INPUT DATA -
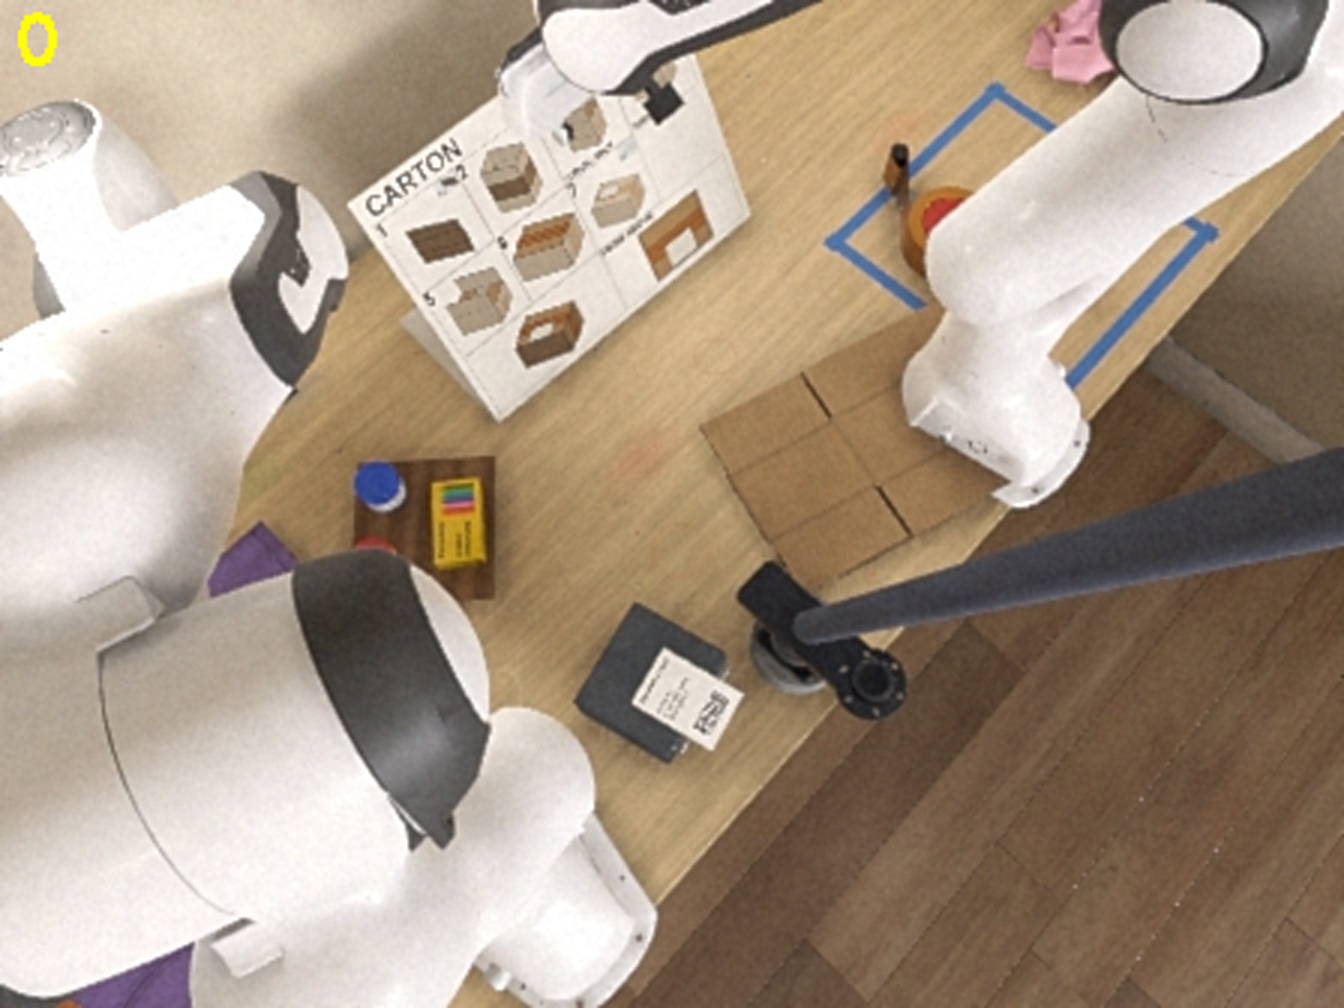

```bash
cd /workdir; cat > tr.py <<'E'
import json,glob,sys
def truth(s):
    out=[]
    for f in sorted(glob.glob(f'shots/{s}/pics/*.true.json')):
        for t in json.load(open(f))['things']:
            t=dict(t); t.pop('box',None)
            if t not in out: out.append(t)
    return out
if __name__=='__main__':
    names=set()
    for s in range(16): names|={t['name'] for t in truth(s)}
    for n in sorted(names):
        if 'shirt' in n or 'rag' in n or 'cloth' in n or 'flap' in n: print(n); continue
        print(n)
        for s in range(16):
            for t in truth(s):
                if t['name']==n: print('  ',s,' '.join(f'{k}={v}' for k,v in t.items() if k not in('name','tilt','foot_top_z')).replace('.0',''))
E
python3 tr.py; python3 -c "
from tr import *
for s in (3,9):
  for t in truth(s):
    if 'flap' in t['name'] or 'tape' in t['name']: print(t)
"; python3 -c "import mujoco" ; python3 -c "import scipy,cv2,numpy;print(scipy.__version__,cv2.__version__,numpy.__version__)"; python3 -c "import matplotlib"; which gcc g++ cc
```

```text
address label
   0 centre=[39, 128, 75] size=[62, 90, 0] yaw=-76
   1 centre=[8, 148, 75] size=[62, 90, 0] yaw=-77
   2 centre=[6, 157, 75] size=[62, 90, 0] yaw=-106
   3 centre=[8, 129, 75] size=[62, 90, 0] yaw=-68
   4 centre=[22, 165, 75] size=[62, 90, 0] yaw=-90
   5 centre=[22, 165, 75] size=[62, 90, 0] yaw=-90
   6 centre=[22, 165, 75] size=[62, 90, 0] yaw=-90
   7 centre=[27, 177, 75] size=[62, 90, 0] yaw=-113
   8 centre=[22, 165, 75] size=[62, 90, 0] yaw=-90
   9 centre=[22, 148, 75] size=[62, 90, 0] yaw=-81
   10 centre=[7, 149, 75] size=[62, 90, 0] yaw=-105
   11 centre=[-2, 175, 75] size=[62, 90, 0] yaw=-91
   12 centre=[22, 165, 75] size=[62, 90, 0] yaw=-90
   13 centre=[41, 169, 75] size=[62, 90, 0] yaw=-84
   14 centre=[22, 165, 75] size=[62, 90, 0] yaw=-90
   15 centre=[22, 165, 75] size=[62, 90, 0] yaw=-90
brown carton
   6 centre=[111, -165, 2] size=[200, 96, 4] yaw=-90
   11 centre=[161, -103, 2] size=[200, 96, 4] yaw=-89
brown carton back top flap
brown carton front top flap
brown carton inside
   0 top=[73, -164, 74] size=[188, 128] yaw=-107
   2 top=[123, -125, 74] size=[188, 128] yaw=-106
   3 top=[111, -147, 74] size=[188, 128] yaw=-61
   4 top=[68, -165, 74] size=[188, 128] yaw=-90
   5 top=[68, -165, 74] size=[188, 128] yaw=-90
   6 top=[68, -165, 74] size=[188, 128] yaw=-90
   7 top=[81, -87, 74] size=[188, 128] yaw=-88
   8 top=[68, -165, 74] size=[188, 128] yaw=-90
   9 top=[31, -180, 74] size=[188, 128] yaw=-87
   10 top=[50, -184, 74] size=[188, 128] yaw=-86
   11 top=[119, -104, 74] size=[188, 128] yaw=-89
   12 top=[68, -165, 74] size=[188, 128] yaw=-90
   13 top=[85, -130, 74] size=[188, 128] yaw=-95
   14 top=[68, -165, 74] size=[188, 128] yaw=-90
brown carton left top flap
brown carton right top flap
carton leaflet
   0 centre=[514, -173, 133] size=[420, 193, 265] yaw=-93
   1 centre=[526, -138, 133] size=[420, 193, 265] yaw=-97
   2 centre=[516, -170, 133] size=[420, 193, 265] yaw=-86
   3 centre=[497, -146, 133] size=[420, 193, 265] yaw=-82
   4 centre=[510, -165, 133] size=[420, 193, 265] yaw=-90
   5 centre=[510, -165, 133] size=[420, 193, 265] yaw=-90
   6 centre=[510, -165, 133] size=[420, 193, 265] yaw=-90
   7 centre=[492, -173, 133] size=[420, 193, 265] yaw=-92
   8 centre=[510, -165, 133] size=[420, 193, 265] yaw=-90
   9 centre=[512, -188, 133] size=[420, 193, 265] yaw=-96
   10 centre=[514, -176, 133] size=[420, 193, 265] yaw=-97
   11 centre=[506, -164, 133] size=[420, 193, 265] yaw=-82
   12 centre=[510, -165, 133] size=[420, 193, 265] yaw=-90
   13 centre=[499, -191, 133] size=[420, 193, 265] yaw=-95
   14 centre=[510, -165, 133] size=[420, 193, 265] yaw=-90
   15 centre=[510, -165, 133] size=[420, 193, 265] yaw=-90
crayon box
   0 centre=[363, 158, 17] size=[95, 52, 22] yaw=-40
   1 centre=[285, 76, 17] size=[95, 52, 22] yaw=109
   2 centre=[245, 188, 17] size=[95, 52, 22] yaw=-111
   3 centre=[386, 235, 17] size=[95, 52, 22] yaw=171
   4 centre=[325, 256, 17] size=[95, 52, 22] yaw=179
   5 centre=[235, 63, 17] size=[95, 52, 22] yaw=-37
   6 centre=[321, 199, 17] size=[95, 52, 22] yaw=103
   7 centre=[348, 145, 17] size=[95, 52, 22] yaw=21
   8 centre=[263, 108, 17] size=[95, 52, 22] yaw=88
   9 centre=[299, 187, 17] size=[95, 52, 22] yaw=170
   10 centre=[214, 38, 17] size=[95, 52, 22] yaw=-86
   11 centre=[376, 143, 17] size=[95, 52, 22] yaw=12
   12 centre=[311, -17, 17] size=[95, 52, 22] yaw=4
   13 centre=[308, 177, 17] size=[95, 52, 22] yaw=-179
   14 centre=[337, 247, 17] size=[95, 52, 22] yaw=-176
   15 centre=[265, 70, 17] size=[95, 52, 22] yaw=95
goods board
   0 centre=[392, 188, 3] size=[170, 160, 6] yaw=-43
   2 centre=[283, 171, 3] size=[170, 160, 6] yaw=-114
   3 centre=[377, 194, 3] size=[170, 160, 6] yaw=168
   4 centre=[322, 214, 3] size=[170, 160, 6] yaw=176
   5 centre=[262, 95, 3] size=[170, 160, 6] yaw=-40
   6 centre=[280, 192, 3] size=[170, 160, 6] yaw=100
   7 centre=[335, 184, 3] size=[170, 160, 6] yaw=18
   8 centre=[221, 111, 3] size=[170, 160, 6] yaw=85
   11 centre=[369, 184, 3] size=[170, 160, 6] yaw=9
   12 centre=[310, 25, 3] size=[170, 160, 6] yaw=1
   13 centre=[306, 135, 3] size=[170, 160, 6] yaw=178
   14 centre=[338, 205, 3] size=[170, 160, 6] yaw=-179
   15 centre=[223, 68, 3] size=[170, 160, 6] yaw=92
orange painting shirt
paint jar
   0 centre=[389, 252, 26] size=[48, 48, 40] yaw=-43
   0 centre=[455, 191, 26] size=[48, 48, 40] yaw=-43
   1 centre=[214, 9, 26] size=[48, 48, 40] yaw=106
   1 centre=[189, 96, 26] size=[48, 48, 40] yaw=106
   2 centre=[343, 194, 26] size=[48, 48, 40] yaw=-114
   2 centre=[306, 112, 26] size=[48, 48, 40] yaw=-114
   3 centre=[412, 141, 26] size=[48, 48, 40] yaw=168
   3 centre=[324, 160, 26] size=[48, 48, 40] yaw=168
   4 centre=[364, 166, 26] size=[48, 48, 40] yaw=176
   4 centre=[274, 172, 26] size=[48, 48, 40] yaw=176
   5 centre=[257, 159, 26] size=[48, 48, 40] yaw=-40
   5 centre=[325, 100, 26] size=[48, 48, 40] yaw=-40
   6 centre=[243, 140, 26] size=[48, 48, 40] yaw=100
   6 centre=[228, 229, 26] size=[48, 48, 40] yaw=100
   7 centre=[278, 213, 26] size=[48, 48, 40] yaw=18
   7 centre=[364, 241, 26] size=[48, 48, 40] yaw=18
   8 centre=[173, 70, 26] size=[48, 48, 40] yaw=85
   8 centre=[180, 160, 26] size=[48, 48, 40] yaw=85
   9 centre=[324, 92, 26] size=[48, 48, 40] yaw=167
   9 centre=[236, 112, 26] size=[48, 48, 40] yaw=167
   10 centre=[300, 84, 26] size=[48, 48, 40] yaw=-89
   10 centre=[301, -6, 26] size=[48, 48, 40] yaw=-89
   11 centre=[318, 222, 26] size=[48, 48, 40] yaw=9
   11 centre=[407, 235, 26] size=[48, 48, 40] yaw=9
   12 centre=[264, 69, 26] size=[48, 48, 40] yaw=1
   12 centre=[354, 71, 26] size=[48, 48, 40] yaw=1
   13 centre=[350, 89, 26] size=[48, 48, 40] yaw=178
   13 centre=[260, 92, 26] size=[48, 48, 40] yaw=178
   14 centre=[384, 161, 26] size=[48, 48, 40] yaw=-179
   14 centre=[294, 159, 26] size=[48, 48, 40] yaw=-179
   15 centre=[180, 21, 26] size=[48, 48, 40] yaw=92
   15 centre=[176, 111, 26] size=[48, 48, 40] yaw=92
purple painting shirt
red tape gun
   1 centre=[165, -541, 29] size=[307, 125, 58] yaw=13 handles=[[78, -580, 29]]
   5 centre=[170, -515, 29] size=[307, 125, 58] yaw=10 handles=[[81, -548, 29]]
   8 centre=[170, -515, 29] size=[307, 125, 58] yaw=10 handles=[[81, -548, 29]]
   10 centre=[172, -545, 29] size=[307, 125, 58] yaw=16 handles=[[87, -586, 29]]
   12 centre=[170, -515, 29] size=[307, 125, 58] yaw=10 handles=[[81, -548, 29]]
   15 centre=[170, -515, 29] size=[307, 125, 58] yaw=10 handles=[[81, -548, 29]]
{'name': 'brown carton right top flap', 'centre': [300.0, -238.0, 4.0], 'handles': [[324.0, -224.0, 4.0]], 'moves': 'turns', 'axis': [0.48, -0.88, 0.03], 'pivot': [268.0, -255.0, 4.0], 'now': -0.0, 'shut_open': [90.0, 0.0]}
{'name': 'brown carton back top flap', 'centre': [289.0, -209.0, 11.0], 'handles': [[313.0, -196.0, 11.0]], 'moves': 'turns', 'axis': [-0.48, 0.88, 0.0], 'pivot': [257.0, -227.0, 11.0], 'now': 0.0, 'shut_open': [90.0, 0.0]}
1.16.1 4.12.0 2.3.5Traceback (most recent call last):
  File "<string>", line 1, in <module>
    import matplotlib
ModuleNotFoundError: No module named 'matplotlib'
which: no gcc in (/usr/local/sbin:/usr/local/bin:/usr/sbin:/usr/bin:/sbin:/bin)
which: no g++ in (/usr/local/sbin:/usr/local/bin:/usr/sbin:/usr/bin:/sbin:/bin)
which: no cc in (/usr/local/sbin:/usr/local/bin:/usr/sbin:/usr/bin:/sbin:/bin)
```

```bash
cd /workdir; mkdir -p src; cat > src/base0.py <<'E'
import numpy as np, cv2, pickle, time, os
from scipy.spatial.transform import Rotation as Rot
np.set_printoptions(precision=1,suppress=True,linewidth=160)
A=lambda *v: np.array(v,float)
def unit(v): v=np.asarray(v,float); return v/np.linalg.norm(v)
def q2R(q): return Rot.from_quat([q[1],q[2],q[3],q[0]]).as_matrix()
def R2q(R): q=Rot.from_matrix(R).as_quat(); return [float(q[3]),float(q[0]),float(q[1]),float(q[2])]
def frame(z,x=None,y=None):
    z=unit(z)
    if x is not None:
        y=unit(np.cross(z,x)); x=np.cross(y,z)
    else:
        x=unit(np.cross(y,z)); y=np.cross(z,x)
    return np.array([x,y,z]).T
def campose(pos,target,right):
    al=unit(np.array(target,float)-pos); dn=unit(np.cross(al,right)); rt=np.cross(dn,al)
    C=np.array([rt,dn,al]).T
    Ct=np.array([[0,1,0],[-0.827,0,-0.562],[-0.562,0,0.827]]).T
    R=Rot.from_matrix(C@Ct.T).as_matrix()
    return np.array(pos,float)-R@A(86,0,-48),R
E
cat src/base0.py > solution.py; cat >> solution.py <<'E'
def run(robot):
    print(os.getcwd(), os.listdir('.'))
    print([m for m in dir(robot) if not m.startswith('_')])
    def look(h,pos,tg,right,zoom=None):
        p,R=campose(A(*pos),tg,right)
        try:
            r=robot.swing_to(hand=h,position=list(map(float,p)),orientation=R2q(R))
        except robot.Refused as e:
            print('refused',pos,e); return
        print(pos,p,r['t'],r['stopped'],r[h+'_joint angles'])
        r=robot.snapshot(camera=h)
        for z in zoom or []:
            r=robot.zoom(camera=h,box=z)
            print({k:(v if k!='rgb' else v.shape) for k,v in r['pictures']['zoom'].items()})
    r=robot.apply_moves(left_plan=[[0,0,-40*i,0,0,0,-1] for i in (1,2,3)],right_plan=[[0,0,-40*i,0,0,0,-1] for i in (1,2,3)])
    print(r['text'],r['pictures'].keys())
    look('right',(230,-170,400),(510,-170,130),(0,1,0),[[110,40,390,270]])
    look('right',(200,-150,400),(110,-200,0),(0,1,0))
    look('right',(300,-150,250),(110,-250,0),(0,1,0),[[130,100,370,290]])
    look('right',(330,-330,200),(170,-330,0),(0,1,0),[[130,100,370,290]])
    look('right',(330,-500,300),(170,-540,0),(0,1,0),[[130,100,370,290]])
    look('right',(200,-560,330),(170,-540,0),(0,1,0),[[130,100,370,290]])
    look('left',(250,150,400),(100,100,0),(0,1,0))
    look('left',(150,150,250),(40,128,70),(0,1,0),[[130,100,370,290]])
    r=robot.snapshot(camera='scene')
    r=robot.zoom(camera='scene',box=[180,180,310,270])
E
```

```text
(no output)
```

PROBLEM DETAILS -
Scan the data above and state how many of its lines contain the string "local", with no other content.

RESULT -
3